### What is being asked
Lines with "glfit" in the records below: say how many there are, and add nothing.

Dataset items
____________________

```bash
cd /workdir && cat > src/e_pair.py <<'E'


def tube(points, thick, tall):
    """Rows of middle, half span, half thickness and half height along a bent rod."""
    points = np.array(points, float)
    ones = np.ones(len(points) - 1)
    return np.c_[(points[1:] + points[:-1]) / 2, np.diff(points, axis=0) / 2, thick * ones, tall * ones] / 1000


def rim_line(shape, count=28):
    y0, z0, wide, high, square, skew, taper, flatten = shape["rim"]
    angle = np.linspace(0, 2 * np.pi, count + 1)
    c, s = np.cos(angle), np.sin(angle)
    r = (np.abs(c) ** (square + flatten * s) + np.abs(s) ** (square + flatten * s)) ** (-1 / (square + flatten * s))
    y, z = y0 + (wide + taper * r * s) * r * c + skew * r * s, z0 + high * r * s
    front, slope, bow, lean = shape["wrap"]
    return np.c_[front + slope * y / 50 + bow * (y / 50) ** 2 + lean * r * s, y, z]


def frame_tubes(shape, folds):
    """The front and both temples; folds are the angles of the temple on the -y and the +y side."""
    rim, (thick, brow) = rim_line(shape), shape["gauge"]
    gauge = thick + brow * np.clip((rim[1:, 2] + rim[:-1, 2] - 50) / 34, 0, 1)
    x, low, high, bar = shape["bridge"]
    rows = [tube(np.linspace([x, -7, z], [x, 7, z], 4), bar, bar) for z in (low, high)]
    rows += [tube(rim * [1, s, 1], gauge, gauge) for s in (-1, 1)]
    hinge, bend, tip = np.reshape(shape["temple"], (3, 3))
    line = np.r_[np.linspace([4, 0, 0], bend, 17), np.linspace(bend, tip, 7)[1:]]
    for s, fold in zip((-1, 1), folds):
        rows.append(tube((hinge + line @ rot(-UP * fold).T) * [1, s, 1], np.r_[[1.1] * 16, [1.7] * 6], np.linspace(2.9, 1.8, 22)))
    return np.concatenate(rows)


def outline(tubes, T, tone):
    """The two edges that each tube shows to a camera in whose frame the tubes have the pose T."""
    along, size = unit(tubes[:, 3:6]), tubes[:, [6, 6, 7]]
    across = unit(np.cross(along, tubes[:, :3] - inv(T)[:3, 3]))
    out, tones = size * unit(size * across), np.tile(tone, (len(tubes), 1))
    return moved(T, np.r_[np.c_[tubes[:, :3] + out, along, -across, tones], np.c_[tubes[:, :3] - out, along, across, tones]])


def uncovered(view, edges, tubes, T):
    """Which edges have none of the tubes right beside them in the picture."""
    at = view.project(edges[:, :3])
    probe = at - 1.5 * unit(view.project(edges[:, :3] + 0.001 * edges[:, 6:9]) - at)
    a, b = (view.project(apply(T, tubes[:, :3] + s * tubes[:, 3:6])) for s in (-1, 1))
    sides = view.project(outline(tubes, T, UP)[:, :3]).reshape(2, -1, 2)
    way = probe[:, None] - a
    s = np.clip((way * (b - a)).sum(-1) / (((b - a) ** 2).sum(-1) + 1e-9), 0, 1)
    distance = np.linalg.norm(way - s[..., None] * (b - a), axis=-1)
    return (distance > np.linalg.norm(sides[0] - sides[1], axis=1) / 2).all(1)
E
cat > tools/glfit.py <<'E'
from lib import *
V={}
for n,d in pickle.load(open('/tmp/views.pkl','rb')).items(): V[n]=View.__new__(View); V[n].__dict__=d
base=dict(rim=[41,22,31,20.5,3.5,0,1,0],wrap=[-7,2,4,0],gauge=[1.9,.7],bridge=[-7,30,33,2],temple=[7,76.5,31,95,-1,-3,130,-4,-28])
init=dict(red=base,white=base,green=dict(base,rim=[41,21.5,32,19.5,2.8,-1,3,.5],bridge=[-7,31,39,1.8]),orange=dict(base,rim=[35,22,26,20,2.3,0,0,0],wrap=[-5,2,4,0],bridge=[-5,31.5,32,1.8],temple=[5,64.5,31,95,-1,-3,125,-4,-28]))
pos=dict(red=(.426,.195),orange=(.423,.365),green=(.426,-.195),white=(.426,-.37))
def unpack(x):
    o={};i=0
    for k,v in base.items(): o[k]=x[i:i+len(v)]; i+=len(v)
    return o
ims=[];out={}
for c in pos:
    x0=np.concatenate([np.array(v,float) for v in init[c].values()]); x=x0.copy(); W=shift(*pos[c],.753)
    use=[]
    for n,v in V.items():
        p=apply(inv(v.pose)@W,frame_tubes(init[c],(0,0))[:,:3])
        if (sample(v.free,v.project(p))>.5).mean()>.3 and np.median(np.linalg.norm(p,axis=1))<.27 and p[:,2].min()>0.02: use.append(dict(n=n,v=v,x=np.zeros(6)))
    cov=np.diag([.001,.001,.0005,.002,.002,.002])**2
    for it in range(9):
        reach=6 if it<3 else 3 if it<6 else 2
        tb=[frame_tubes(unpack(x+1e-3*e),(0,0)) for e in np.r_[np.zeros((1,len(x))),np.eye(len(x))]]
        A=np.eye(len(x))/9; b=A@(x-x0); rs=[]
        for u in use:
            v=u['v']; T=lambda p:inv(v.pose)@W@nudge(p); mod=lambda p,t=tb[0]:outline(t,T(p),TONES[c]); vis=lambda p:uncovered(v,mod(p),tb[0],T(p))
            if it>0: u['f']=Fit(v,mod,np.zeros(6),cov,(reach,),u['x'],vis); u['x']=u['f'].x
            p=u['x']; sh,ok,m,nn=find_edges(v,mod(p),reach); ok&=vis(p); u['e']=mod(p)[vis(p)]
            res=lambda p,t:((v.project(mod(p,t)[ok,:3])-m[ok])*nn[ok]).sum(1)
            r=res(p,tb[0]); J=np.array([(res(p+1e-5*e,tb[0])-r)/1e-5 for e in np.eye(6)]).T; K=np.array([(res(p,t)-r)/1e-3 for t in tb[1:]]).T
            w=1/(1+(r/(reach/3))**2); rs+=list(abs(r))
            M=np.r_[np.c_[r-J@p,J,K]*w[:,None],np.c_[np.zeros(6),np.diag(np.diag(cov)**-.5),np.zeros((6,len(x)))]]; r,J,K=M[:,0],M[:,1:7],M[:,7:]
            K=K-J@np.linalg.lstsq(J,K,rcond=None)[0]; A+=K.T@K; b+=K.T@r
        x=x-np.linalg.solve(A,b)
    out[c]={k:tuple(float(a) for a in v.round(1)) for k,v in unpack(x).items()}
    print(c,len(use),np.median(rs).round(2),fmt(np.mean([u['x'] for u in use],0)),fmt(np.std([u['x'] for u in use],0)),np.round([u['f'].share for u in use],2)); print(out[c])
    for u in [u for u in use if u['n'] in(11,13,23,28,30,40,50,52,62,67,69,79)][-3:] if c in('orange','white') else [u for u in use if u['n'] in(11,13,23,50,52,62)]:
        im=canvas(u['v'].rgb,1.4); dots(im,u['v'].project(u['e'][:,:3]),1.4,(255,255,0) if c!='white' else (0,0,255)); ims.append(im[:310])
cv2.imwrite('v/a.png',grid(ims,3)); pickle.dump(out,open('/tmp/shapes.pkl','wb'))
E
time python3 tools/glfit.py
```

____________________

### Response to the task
2